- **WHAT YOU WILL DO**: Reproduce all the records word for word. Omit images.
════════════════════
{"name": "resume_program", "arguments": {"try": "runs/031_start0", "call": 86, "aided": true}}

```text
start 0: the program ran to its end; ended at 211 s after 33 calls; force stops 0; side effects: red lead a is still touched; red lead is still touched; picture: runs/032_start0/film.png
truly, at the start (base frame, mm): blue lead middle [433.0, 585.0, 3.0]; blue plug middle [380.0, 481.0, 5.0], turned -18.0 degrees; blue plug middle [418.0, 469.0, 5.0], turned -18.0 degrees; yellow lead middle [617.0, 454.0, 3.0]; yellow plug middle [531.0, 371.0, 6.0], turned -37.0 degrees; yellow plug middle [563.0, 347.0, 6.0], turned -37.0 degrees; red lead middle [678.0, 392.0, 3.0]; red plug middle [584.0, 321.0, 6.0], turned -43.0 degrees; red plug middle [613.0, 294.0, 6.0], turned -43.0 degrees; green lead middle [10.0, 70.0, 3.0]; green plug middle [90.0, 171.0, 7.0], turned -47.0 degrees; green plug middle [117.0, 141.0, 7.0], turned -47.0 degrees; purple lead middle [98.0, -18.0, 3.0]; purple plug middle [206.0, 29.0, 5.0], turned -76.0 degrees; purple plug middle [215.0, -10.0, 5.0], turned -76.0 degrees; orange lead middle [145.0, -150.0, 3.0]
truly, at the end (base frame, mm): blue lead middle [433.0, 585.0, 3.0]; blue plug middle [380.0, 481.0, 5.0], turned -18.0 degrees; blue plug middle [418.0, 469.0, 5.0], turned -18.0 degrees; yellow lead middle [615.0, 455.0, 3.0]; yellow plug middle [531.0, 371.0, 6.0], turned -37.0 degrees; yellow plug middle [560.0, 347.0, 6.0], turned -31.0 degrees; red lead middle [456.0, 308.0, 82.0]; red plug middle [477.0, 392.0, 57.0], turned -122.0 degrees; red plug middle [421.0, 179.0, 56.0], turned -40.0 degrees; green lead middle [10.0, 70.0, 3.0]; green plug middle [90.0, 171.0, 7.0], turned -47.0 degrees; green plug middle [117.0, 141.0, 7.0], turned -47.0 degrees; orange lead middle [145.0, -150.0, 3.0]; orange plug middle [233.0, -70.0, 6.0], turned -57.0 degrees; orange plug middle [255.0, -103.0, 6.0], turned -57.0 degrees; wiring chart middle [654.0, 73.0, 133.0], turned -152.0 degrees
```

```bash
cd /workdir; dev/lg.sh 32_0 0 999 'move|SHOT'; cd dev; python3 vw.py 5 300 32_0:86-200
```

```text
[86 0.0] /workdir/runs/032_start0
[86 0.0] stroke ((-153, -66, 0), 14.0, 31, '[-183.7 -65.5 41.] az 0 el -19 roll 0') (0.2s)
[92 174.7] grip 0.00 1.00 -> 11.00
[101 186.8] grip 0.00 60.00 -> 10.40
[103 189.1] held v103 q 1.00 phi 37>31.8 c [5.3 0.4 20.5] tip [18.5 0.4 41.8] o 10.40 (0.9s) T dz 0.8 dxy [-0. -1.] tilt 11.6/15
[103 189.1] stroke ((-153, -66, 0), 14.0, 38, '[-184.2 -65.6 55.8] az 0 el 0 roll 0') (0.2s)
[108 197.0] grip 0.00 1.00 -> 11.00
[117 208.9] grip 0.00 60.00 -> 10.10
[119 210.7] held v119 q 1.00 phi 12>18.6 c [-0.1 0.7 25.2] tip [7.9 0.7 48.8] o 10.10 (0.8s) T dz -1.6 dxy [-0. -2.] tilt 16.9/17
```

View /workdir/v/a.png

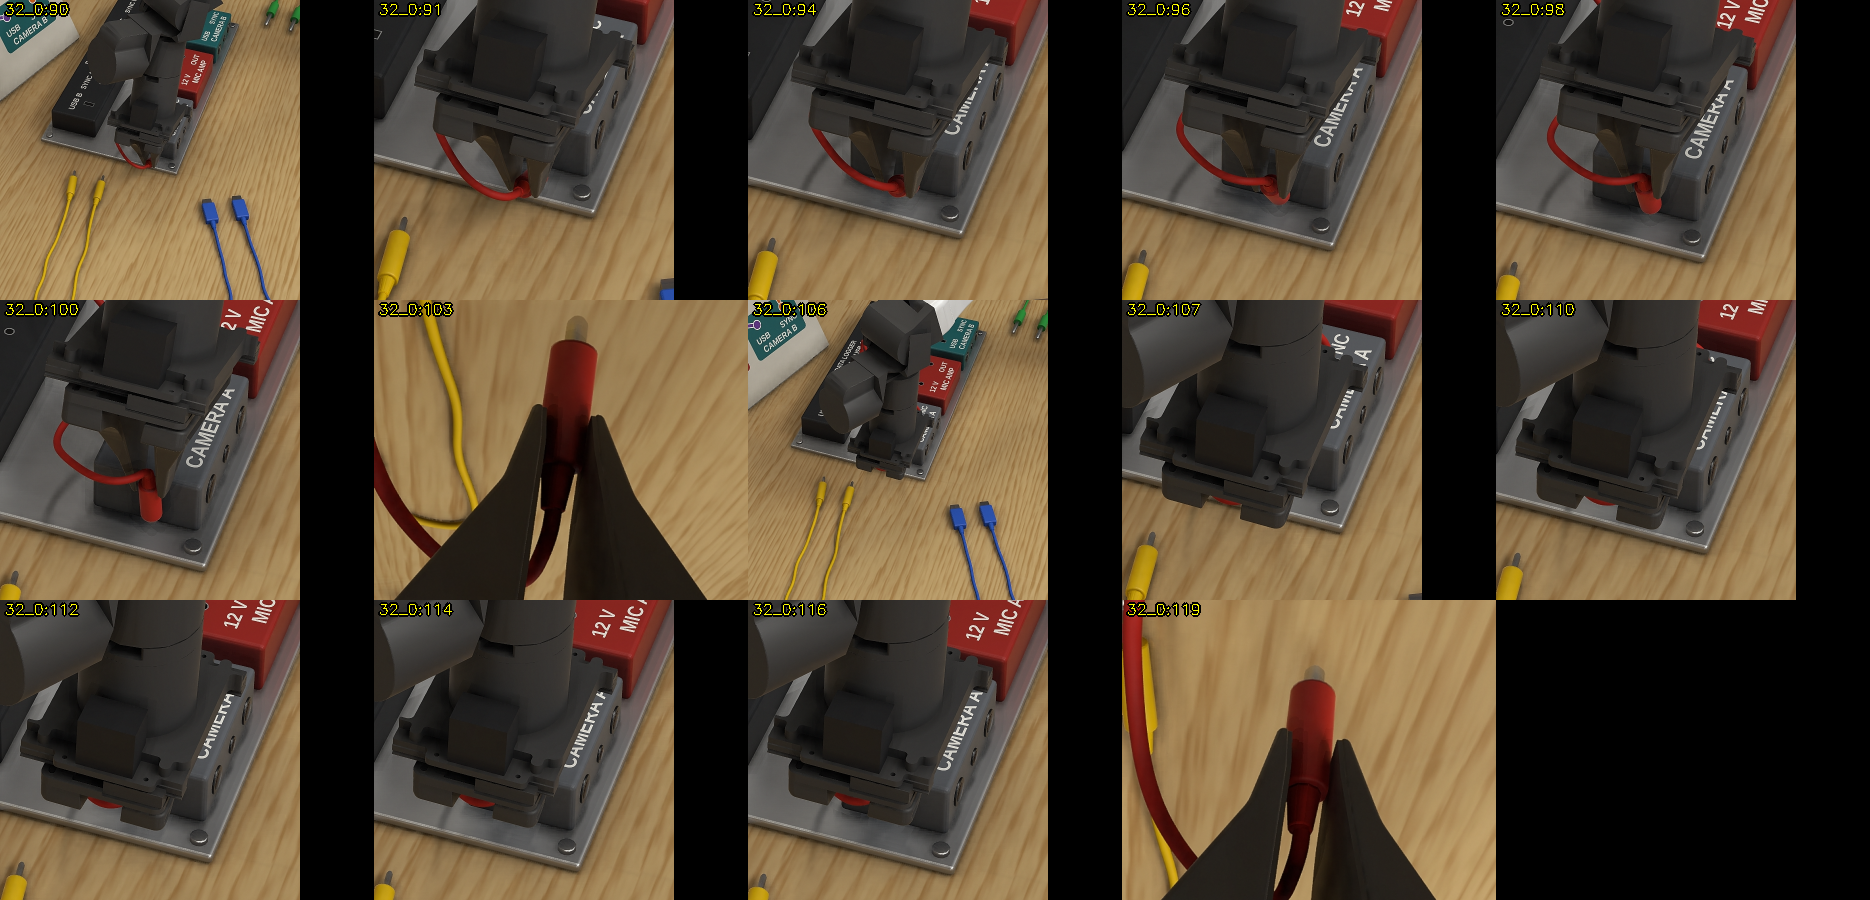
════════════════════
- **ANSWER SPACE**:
{"name": "resume_program", "arguments": {"try": "runs/031_start0", "call": 86, "aided": true}}

```text
start 0: the program ran to its end; ended at 211 s after 33 calls; force stops 0; side effects: red lead a is still touched; red lead is still touched; picture: runs/032_start0/film.png
truly, at the start (base frame, mm): blue lead middle [433.0, 585.0, 3.0]; blue plug middle [380.0, 481.0, 5.0], turned -18.0 degrees; blue plug middle [418.0, 469.0, 5.0], turned -18.0 degrees; yellow lead middle [617.0, 454.0, 3.0]; yellow plug middle [531.0, 371.0, 6.0], turned -37.0 degrees; yellow plug middle [563.0, 347.0, 6.0], turned -37.0 degrees; red lead middle [678.0, 392.0, 3.0]; red plug middle [584.0, 321.0, 6.0], turned -43.0 degrees; red plug middle [613.0, 294.0, 6.0], turned -43.0 degrees; green lead middle [10.0, 70.0, 3.0]; green plug middle [90.0, 171.0, 7.0], turned -47.0 degrees; green plug middle [117.0, 141.0, 7.0], turned -47.0 degrees; purple lead middle [98.0, -18.0, 3.0]; purple plug middle [206.0, 29.0, 5.0], turned -76.0 degrees; purple plug middle [215.0, -10.0, 5.0], turned -76.0 degrees; orange lead middle [145.0, -150.0, 3.0]
truly, at the end (base frame, mm): blue lead middle [433.0, 585.0, 3.0]; blue plug middle [380.0, 481.0, 5.0], turned -18.0 degrees; blue plug middle [418.0, 469.0, 5.0], turned -18.0 degrees; yellow lead middle [615.0, 455.0, 3.0]; yellow plug middle [531.0, 371.0, 6.0], turned -37.0 degrees; yellow plug middle [560.0, 347.0, 6.0], turned -31.0 degrees; red lead middle [456.0, 308.0, 82.0]; red plug middle [477.0, 392.0, 57.0], turned -122.0 degrees; red plug middle [421.0, 179.0, 56.0], turned -40.0 degrees; green lead middle [10.0, 70.0, 3.0]; green plug middle [90.0, 171.0, 7.0], turned -47.0 degrees; green plug middle [117.0, 141.0, 7.0], turned -47.0 degrees; orange lead middle [145.0, -150.0, 3.0]; orange plug middle [233.0, -70.0, 6.0], turned -57.0 degrees; orange plug middle [255.0, -103.0, 6.0], turned -57.0 degrees; wiring chart middle [654.0, 73.0, 133.0], turned -152.0 degrees
```

```bash
cd /workdir; dev/lg.sh 32_0 0 999 'move|SHOT'; cd dev; python3 vw.py 5 300 32_0:86-200
```

```text
[86 0.0] /workdir/runs/032_start0
[86 0.0] stroke ((-153, -66, 0), 14.0, 31, '[-183.7 -65.5 41.] az 0 el -19 roll 0') (0.2s)
[92 174.7] grip 0.00 1.00 -> 11.00
[101 186.8] grip 0.00 60.00 -> 10.40
[103 189.1] held v103 q 1.00 phi 37>31.8 c [5.3 0.4 20.5] tip [18.5 0.4 41.8] o 10.40 (0.9s) T dz 0.8 dxy [-0. -1.] tilt 11.6/15
[103 189.1] stroke ((-153, -66, 0), 14.0, 38, '[-184.2 -65.6 55.8] az 0 el 0 roll 0') (0.2s)
[108 197.0] grip 0.00 1.00 -> 11.00
[117 208.9] grip 0.00 60.00 -> 10.10
[119 210.7] held v119 q 1.00 phi 12>18.6 c [-0.1 0.7 25.2] tip [7.9 0.7 48.8] o 10.10 (0.8s) T dz -1.6 dxy [-0. -2.] tilt 16.9/17
```

View /workdir/v/a.png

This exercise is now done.